Anne Rice: A Critical Companion

In 1969, Anne Rice sat down to write a story about a vampire called “Interview With The Vampire.” But once the story was done, the character would not leave her, and she went back, rewriting and expanding the short story into a novel she finished in January of 1974. The novel explores the meaning of evil in the world through the thoughts of Louis, a moral vampire struggling with the evil of his existence.

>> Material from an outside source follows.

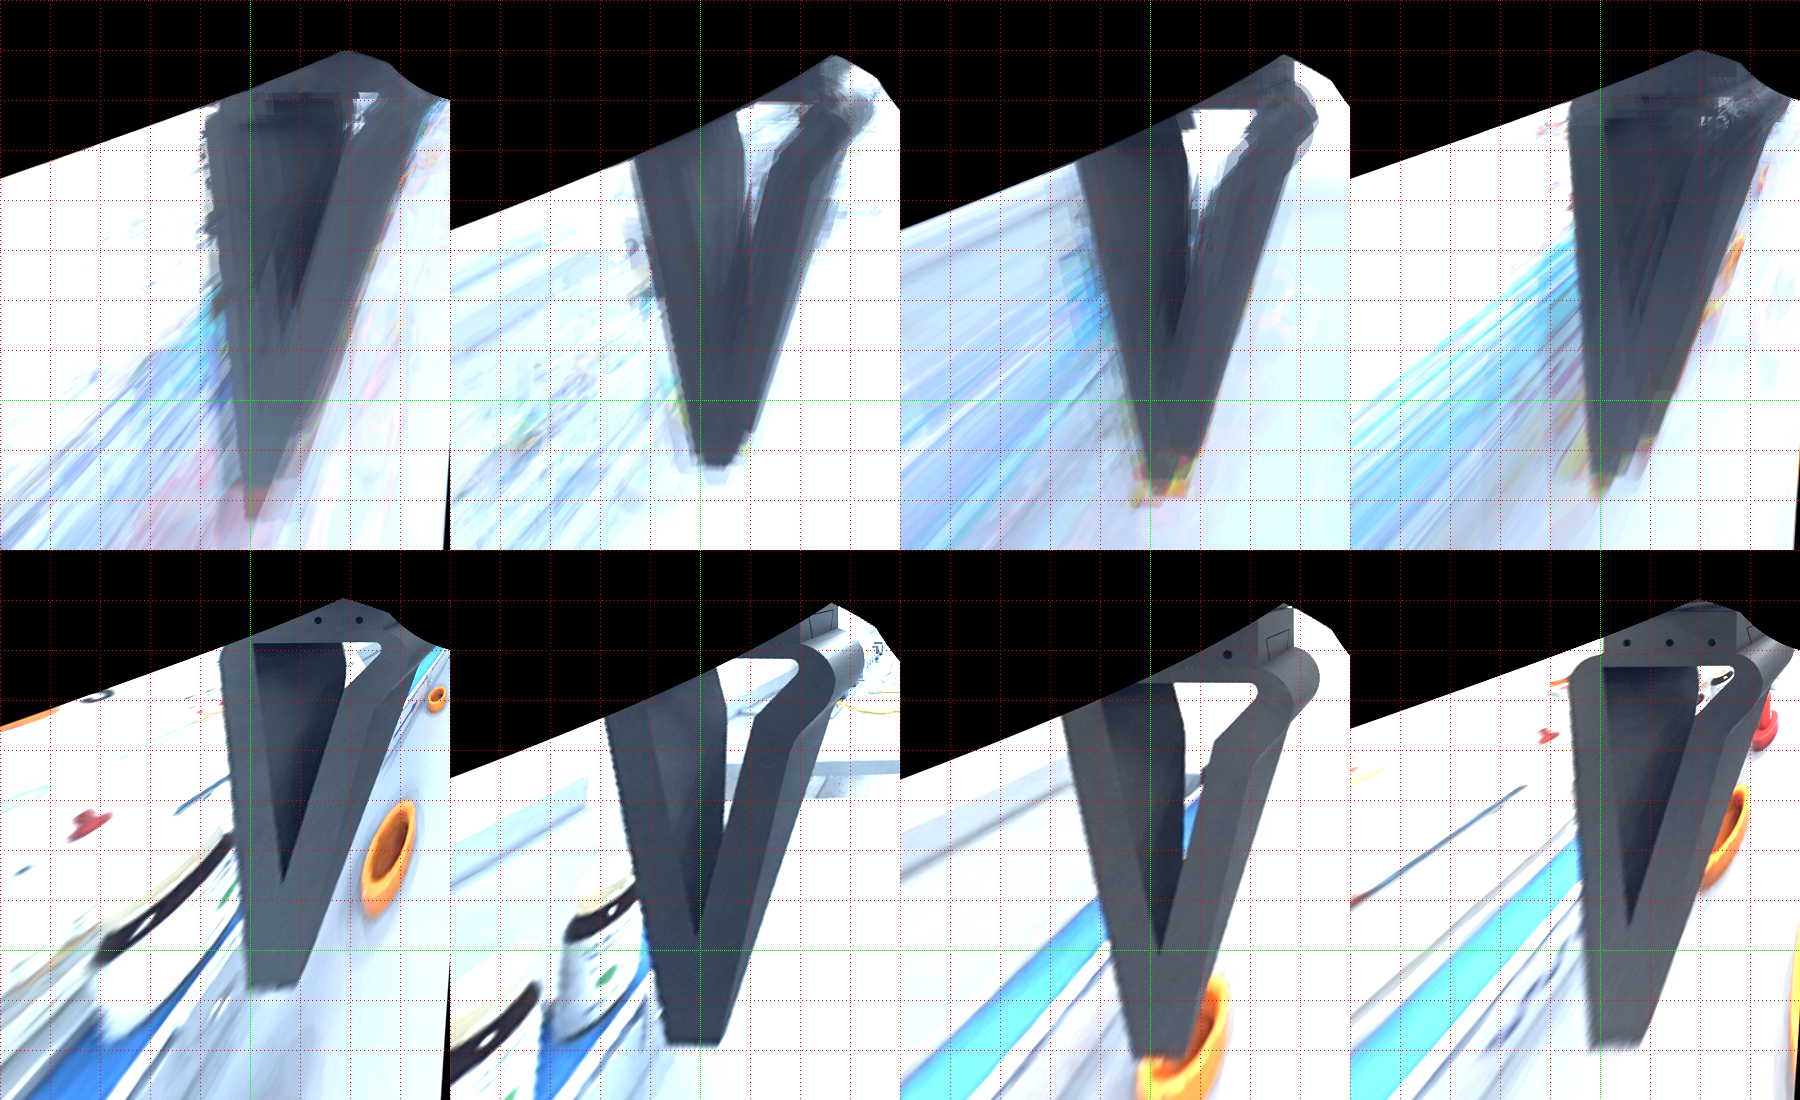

Interview With The Vampire opens as a young man begins to interview an older man named Louis de Pointe du Lac. Louis claims to be a vampire, and at first the interviewer assumes that he is just one of San Francisco’s more colorful street people. But as the Louis’s story unfolds, the interviewer becomes both fearful and fascinated, realizing that Louis truly is a vampire who is telling his life story to warn others of the seductive power of evil and immortality. The interviewer listens through the night as Louis tells him of Lestat, his unholy vampire partner, and of Claudia, the vampire child they created together. It is a tale of guilt, terror, betrayal, death, and above all, terrible isolation, and yet at the end, seduced by the power and the romance of the story, the interviewer begs Louis to make him a vampire, too. This becomes Louis’s last defeat. Not even when he tells all the horrors that have been his life can he destroy the lure of immortality. He leaves the interviewer who, as the story closes, makes plans to follow him to learn the last of his secrets. (Note: Although Anne Rice has made it very clear that the movie version of Interview with the Vampire captures the spirit of her book, there are many significant differences between the book and the movie. This chapter discusses the book only.)